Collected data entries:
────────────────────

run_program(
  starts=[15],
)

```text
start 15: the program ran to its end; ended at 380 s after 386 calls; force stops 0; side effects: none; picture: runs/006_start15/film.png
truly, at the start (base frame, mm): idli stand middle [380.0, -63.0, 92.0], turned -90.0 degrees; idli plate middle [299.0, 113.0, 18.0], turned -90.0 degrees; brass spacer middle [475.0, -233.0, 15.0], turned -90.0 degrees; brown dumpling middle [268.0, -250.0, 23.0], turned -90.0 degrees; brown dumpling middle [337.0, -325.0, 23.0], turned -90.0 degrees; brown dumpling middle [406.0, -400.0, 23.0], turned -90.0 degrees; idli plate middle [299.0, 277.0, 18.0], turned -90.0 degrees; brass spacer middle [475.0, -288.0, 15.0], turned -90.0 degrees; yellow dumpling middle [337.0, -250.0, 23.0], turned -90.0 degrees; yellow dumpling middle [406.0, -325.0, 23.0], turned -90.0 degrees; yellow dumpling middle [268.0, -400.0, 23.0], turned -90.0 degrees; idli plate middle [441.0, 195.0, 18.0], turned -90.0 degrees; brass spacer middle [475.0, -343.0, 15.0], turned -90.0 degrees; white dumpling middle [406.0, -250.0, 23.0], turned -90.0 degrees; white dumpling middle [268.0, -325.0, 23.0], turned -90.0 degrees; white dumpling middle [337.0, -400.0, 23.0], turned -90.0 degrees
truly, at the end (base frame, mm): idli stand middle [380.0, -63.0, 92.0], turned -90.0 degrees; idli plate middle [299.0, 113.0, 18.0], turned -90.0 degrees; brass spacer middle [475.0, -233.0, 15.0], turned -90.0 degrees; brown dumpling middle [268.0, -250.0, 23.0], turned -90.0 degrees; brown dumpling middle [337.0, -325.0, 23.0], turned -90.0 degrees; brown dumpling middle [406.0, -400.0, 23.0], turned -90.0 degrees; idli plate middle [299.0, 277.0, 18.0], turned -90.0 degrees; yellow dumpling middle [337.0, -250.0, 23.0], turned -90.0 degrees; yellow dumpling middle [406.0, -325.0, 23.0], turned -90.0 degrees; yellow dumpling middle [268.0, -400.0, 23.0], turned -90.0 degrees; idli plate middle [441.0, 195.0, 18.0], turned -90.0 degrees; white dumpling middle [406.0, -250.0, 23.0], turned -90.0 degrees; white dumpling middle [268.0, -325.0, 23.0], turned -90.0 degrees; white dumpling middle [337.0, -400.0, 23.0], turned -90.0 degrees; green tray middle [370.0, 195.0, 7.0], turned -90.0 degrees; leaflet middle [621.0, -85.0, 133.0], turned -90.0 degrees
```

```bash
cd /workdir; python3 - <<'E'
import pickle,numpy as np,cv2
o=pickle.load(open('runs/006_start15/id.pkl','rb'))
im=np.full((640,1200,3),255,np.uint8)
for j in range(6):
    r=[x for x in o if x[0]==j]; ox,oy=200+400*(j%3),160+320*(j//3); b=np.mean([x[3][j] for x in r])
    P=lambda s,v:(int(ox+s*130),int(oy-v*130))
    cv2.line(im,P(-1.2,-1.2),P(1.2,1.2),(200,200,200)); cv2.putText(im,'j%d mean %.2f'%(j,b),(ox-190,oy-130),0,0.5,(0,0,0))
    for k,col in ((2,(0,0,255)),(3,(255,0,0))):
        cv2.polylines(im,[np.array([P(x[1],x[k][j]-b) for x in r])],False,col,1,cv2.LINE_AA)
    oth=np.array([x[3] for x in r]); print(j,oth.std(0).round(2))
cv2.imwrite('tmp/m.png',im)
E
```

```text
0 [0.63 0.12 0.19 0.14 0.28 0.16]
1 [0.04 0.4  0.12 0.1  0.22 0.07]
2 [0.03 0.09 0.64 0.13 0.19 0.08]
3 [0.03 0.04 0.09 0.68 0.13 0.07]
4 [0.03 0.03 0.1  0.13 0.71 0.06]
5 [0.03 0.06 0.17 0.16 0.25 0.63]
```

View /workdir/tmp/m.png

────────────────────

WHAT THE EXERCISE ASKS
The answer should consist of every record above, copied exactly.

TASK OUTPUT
run_program(
  starts=[15],
)

```text
start 15: the program ran to its end; ended at 380 s after 386 calls; force stops 0; side effects: none; picture: runs/006_start15/film.png
truly, at the start (base frame, mm): idli stand middle [380.0, -63.0, 92.0], turned -90.0 degrees; idli plate middle [299.0, 113.0, 18.0], turned -90.0 degrees; brass spacer middle [475.0, -233.0, 15.0], turned -90.0 degrees; brown dumpling middle [268.0, -250.0, 23.0], turned -90.0 degrees; brown dumpling middle [337.0, -325.0, 23.0], turned -90.0 degrees; brown dumpling middle [406.0, -400.0, 23.0], turned -90.0 degrees; idli plate middle [299.0, 277.0, 18.0], turned -90.0 degrees; brass spacer middle [475.0, -288.0, 15.0], turned -90.0 degrees; yellow dumpling middle [337.0, -250.0, 23.0], turned -90.0 degrees; yellow dumpling middle [406.0, -325.0, 23.0], turned -90.0 degrees; yellow dumpling middle [268.0, -400.0, 23.0], turned -90.0 degrees; idli plate middle [441.0, 195.0, 18.0], turned -90.0 degrees; brass spacer middle [475.0, -343.0, 15.0], turned -90.0 degrees; white dumpling middle [406.0, -250.0, 23.0], turned -90.0 degrees; white dumpling middle [268.0, -325.0, 23.0], turned -90.0 degrees; white dumpling middle [337.0, -400.0, 23.0], turned -90.0 degrees
truly, at the end (base frame, mm): idli stand middle [380.0, -63.0, 92.0], turned -90.0 degrees; idli plate middle [299.0, 113.0, 18.0], turned -90.0 degrees; brass spacer middle [475.0, -233.0, 15.0], turned -90.0 degrees; brown dumpling middle [268.0, -250.0, 23.0], turned -90.0 degrees; brown dumpling middle [337.0, -325.0, 23.0], turned -90.0 degrees; brown dumpling middle [406.0, -400.0, 23.0], turned -90.0 degrees; idli plate middle [299.0, 277.0, 18.0], turned -90.0 degrees; yellow dumpling middle [337.0, -250.0, 23.0], turned -90.0 degrees; yellow dumpling middle [406.0, -325.0, 23.0], turned -90.0 degrees; yellow dumpling middle [268.0, -400.0, 23.0], turned -90.0 degrees; idli plate middle [441.0, 195.0, 18.0], turned -90.0 degrees; white dumpling middle [406.0, -250.0, 23.0], turned -90.0 degrees; white dumpling middle [268.0, -325.0, 23.0], turned -90.0 degrees; white dumpling middle [337.0, -400.0, 23.0], turned -90.0 degrees; green tray middle [370.0, 195.0, 7.0], turned -90.0 degrees; leaflet middle [621.0, -85.0, 133.0], turned -90.0 degrees
```

```bash
cd /workdir; python3 - <<'E'
import pickle,numpy as np,cv2
o=pickle.load(open('runs/006_start15/id.pkl','rb'))
im=np.full((640,1200,3),255,np.uint8)
for j in range(6):
    r=[x for x in o if x[0]==j]; ox,oy=200+400*(j%3),160+320*(j//3); b=np.mean([x[3][j] for x in r])
    P=lambda s,v:(int(ox+s*130),int(oy-v*130))
    cv2.line(im,P(-1.2,-1.2),P(1.2,1.2),(200,200,200)); cv2.putText(im,'j%d mean %.2f'%(j,b),(ox-190,oy-130),0,0.5,(0,0,0))
    for k,col in ((2,(0,0,255)),(3,(255,0,0))):
        cv2.polylines(im,[np.array([P(x[1],x[k][j]-b) for x in r])],False,col,1,cv2.LINE_AA)
    oth=np.array([x[3] for x in r]); print(j,oth.std(0).round(2))
cv2.imwrite('tmp/m.png',im)
E
```

```text
0 [0.63 0.12 0.19 0.14 0.28 0.16]
1 [0.04 0.4  0.12 0.1  0.22 0.07]
2 [0.03 0.09 0.64 0.13 0.19 0.08]
3 [0.03 0.04 0.09 0.68 0.13 0.07]
4 [0.03 0.03 0.1  0.13 0.71 0.06]
5 [0.03 0.06 0.17 0.16 0.25 0.63]
```

View /workdir/tmp/m.png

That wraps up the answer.